A pessoa "X" tem o QI realmente muito alto, mas não tanto quanto o de Einstein, ou Hawking, ou mesmo Darwin. Além de um alto QI, ela tem seus méritos em outras atividades, que não são poucos. Por isso não vejo razão para que ela, ou qualquer outra pessoa, distorça os fatos como fez. Mas esse tipo de distorção é incrivelmente frequente.

Nesse artigo, tentarei esclarecer alguns conceitos e alguns detalhes técnicos sobre o QI, que ajudam a filtrar alagações incorretas, bem como notícias incorretas.

 

Para começar, acho necessário esclarecer que os testes tradicionais usados em clínicas possuem teto real de dificuldade perto de 135, raramente chegando a 140. Embora alguns testes tradicionais tenham teto nominal acima de 150 e até acima de 180, os tetos reais nem sequer chegam perto disso. Os home tests podem chegar a medir corretamente em níveis mais elevados, chegando a 165 ou mesmo 170, mas também ficam limitados aproximadamente nesse patamar. Talvez os testes de QI com teto real mais elevado, com dificuldade compatível com o teto, sejam o Sigma Test VI e o Sigma Test. O teto real do Sigma Test talvez chegue a rIQ=190 e pIQ=225. O teto do Sigma Test VI deve ser um pouco mais alto que o do Sigma Test, talvez rIQ=195 e pIQ=235, porém a amostra de pessoas examinadas é muito pequena e isso torna a norma muito inacurada. Além disso, o Sigma Test e o Sigma Test VI são ambos de minha autoria, logo não seria possível que eu fosse examinado por meio deles.

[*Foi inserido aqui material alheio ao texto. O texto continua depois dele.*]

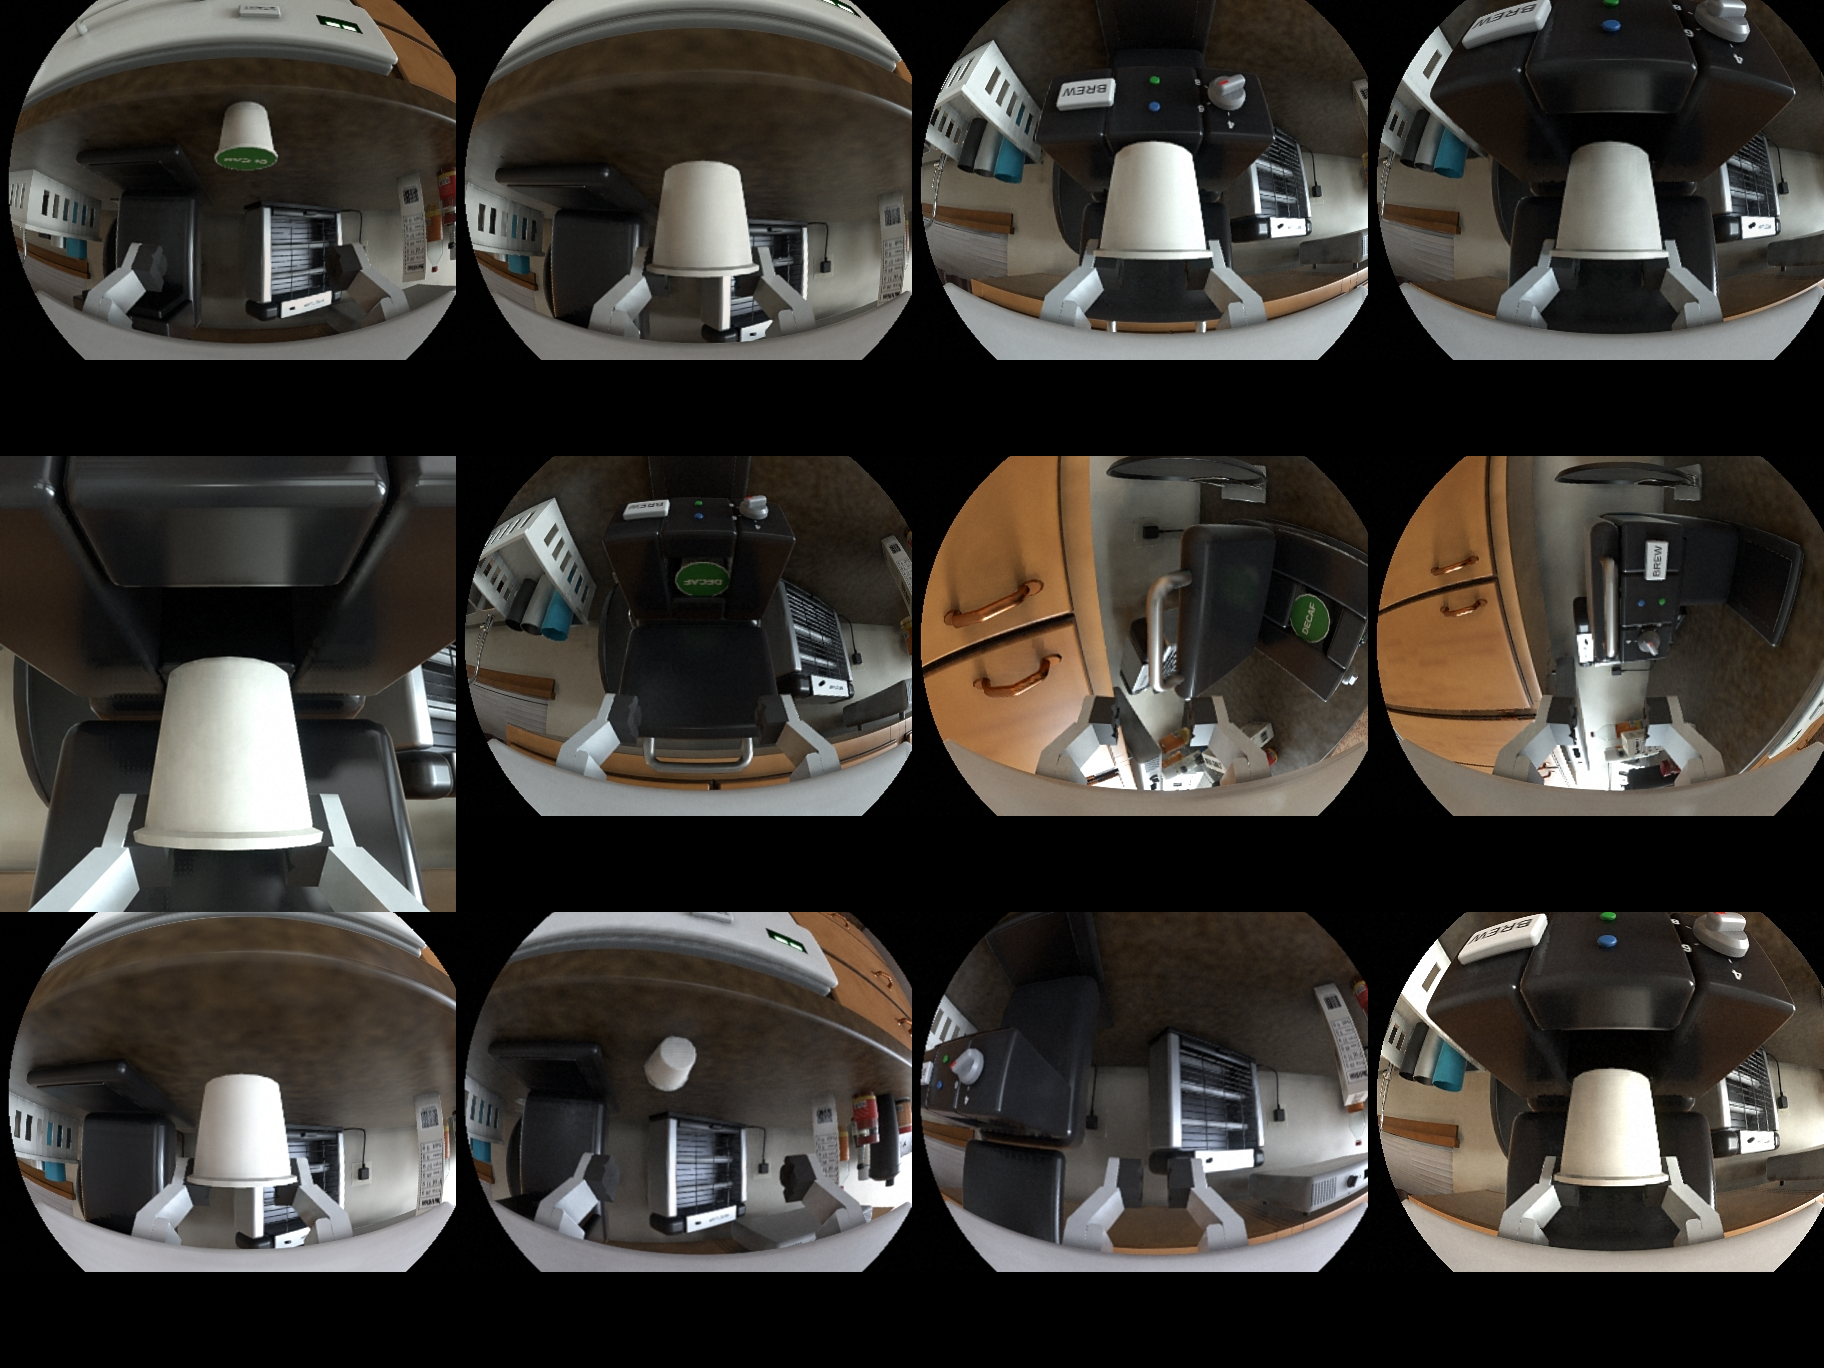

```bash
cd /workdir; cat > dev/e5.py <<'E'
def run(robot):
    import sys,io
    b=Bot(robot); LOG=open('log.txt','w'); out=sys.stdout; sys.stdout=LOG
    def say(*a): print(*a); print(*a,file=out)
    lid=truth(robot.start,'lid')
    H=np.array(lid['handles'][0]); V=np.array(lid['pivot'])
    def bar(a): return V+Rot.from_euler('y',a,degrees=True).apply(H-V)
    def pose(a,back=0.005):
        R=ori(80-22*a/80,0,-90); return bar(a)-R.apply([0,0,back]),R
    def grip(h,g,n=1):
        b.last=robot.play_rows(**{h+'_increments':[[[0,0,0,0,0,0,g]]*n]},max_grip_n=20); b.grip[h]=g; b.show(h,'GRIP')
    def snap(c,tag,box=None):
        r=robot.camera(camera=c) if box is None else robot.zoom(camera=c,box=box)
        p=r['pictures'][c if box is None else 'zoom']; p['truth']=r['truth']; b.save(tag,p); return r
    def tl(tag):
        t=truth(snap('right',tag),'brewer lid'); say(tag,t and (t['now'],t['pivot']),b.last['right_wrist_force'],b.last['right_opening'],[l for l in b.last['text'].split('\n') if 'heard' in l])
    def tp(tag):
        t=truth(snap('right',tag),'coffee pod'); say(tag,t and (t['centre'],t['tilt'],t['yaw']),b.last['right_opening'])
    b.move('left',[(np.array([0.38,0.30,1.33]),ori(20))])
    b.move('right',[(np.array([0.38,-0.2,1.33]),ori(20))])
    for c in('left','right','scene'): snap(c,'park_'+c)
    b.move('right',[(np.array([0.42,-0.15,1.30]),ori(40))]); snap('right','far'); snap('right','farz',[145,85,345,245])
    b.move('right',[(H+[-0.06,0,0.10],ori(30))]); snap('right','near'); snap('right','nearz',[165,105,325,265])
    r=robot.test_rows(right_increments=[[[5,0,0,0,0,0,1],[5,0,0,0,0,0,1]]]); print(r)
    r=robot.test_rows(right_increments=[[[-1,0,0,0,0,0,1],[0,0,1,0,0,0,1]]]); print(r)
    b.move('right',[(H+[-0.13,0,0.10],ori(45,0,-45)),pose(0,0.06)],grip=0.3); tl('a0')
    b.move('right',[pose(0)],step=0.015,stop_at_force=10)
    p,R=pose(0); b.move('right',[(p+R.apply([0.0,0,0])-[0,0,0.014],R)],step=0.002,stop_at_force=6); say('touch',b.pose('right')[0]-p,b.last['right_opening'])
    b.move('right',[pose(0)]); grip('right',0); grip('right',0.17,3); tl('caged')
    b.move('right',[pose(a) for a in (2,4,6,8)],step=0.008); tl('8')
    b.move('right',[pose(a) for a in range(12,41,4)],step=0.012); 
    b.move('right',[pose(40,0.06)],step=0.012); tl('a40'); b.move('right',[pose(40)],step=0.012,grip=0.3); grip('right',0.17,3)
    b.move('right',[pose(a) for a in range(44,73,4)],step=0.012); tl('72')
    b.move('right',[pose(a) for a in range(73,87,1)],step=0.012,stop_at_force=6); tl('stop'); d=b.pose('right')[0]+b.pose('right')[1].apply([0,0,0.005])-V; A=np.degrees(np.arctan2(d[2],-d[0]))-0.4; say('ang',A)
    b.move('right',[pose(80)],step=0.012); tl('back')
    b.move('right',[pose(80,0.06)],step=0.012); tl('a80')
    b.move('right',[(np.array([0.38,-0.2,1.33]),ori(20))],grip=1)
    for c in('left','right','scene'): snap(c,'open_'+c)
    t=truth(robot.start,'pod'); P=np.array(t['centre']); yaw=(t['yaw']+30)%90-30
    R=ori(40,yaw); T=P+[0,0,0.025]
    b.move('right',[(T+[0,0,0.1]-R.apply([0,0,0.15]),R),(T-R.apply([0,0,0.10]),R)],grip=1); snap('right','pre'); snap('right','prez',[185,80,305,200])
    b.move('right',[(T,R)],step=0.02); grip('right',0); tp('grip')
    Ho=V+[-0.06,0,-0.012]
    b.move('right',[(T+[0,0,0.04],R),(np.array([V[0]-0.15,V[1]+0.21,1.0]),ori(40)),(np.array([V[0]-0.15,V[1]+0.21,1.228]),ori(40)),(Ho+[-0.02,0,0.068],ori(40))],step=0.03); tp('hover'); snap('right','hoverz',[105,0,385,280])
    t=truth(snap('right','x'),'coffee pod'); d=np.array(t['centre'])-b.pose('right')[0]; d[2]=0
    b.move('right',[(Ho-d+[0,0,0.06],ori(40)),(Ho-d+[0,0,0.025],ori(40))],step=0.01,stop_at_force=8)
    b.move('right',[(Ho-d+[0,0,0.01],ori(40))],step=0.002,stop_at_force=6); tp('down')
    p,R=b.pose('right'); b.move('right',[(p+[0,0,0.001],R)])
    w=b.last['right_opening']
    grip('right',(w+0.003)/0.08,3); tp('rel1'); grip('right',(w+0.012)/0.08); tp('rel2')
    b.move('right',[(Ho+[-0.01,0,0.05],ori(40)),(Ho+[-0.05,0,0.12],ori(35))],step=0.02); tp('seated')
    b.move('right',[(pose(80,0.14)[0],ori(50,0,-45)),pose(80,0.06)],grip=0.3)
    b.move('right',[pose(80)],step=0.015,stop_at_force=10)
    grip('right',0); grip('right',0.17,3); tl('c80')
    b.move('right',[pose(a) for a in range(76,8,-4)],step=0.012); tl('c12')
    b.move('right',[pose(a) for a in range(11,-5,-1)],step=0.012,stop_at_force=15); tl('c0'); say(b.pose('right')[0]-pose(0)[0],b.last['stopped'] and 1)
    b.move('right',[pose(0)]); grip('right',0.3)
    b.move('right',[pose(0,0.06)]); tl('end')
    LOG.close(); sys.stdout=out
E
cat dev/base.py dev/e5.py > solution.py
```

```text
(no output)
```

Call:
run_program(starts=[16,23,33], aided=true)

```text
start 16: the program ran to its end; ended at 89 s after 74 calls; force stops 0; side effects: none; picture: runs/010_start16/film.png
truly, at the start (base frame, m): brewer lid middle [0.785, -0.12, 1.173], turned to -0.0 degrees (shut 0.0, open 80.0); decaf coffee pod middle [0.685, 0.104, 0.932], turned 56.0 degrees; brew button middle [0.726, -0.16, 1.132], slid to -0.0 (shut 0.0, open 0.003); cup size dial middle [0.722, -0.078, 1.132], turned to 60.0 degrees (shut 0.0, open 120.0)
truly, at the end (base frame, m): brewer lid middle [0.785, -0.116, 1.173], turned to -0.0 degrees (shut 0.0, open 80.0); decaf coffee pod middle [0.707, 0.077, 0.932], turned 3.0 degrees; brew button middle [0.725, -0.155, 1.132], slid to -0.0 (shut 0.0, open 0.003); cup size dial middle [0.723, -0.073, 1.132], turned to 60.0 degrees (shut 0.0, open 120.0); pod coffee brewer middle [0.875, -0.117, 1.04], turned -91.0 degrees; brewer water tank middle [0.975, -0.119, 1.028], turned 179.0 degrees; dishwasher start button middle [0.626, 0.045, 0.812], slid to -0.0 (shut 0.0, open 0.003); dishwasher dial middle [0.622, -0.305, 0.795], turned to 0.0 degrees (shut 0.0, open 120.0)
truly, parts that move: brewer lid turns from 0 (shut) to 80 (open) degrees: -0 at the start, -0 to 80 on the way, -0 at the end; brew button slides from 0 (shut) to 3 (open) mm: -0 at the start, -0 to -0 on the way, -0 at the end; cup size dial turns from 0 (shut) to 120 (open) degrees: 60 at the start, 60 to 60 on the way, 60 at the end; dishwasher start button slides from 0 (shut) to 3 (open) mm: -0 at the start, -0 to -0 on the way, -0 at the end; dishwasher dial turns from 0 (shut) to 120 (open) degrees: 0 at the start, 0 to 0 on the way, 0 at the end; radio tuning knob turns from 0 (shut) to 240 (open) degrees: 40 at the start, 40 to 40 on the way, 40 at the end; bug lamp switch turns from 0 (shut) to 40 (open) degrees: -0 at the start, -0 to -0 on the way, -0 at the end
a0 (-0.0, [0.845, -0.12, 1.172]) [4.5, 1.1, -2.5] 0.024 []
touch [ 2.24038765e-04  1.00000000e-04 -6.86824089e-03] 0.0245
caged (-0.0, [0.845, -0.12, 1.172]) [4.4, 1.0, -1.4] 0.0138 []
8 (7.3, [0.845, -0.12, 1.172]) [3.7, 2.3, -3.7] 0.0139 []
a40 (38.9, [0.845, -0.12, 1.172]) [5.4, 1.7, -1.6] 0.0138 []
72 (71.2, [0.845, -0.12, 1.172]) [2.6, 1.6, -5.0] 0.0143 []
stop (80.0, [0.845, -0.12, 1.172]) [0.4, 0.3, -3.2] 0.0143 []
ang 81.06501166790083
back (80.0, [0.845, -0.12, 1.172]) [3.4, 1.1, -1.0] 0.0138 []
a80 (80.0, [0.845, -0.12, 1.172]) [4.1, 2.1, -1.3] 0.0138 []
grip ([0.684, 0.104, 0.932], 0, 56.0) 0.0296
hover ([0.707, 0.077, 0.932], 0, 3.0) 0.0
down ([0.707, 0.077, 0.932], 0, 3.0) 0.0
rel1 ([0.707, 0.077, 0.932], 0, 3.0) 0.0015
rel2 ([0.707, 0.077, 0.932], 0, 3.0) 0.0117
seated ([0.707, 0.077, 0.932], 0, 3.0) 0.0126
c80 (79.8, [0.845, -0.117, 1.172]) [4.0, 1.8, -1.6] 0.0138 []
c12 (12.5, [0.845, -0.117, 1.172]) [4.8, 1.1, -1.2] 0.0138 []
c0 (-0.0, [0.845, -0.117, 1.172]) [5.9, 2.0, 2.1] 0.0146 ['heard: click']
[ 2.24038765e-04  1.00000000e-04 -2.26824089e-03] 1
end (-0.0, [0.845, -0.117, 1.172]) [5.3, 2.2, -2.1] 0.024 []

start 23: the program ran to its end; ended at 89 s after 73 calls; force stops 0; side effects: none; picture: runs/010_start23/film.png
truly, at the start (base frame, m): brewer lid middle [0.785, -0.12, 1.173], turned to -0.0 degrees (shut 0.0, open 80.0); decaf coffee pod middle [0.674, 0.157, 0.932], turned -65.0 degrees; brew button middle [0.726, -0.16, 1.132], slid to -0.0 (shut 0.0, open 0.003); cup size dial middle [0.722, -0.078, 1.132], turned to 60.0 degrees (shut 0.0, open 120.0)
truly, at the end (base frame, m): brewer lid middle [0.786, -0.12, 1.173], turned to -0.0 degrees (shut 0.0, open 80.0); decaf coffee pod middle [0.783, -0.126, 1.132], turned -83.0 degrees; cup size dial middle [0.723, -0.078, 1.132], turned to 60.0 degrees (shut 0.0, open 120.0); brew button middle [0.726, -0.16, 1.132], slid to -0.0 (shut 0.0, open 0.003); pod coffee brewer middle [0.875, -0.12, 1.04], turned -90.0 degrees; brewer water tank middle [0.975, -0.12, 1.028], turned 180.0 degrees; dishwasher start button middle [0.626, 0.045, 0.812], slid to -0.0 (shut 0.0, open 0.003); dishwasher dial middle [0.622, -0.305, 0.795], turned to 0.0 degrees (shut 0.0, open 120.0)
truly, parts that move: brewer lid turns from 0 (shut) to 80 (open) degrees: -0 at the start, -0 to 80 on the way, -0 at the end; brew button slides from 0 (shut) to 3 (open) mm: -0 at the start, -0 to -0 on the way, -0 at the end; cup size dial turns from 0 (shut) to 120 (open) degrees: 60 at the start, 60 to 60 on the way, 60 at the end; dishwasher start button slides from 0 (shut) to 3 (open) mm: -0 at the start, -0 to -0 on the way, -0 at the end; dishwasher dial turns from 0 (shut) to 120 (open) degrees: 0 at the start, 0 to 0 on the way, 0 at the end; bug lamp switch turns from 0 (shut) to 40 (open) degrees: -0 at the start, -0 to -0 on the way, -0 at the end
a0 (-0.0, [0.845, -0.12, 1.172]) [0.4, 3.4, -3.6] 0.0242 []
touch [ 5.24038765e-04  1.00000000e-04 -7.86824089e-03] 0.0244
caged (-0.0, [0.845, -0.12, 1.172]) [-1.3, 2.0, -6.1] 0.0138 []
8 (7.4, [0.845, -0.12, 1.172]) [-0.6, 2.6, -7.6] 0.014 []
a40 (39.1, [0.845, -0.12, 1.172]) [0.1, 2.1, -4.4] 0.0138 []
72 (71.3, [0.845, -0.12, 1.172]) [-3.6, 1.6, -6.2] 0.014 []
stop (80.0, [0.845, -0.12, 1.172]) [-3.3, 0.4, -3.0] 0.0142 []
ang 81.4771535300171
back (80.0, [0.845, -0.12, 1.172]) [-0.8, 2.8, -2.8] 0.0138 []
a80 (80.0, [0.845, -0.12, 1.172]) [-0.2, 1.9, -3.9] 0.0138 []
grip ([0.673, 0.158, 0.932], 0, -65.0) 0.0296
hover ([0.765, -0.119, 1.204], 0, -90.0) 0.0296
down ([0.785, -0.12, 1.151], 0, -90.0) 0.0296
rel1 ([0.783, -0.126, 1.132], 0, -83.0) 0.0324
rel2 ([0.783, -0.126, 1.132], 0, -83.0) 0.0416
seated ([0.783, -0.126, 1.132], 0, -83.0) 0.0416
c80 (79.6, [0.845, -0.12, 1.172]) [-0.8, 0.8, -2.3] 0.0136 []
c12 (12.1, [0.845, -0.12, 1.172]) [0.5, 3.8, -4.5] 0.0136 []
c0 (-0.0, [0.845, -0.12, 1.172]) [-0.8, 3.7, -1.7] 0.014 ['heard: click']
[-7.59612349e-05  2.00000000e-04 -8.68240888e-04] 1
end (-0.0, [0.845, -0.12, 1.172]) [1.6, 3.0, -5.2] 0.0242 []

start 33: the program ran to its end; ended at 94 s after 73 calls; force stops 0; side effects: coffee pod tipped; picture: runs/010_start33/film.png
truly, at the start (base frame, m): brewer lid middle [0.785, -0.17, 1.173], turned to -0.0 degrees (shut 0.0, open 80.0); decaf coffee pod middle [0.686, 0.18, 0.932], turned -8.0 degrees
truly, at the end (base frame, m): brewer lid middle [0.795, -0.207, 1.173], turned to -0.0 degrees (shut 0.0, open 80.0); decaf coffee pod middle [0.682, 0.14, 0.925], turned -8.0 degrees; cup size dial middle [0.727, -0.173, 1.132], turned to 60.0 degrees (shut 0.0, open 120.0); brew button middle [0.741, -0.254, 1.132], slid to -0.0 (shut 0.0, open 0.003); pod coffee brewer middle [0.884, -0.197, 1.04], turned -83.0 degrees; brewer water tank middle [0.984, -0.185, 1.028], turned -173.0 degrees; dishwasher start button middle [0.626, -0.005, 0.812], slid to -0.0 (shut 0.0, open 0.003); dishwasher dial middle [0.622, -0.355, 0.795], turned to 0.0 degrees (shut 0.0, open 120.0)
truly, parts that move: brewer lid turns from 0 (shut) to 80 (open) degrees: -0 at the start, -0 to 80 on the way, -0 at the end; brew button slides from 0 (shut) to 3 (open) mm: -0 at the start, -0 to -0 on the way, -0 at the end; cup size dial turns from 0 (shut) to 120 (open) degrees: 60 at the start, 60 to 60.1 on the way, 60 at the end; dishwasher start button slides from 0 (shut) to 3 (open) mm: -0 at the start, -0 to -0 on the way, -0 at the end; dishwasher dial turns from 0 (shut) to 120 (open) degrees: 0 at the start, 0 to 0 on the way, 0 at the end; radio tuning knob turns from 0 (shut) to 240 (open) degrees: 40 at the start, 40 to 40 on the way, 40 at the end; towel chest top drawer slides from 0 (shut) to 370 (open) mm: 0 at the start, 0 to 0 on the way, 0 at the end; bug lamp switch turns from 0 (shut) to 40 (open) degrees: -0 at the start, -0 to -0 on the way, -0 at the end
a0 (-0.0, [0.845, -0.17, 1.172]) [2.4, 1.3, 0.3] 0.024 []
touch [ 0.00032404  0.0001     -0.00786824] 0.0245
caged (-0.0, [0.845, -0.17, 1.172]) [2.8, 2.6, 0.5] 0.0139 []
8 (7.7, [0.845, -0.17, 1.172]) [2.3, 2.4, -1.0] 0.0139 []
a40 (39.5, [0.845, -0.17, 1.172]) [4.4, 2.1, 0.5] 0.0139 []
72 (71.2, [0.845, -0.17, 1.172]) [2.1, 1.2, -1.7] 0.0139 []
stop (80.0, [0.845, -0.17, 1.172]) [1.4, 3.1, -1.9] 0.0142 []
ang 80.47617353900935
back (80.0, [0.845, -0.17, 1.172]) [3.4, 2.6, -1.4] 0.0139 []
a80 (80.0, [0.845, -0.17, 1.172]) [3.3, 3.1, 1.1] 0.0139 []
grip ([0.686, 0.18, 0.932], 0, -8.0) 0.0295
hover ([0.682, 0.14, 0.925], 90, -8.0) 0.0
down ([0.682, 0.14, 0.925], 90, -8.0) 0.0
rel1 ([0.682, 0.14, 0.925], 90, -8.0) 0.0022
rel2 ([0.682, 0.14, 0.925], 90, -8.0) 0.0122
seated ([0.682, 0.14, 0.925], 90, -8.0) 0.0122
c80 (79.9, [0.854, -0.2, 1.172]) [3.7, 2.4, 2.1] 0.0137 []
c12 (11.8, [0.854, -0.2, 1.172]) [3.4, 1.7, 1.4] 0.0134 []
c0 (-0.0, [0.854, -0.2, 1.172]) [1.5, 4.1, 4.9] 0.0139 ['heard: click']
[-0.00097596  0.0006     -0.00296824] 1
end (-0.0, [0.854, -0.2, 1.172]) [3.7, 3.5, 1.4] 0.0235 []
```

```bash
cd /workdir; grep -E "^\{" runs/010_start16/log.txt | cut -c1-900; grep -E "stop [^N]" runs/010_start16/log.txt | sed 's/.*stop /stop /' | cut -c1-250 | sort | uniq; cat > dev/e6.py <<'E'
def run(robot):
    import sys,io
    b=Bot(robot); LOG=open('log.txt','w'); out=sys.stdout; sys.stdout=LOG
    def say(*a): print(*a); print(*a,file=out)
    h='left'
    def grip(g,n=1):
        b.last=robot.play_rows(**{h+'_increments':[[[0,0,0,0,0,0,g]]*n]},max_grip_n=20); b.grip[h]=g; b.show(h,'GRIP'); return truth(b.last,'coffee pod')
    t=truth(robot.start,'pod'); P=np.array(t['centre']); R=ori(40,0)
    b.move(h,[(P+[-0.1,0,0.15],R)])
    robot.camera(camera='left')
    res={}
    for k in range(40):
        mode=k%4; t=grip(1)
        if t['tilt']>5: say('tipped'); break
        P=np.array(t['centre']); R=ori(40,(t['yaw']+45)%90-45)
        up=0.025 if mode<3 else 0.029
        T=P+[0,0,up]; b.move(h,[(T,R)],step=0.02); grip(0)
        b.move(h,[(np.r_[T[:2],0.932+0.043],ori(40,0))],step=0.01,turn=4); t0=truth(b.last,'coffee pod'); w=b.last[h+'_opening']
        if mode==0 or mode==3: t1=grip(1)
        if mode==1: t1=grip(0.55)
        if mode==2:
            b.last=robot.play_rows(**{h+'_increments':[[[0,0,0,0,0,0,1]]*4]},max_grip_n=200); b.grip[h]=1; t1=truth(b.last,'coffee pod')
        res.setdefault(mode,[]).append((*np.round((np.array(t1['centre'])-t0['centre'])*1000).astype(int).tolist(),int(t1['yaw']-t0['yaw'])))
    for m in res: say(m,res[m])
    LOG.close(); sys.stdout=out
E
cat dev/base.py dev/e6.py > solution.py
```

Num país como o Brasil, com 200 milhões de pessoas, a previsão teórica é de que a pessoa com QI mais alto tenha cerca de 190 de rIQ ou 225 de pIQ, portanto acima dos limites medidos pelos testes de QI mais difíceis que existem. Consequentemente, a alternativa acaba sendo recorrer a métodos subjetivos – as estimativas – e por serem subjetivos fica muito difícil assegurar que as avaliações sejam corretas. Como a população mundial é cerca de 7,8 bilhões, então as pessoas com os maiores rIQs do mundo devem estar perto de 195 a 200. Nesse patamar é ainda mais difícil tentar medir o QI por testes convencionais.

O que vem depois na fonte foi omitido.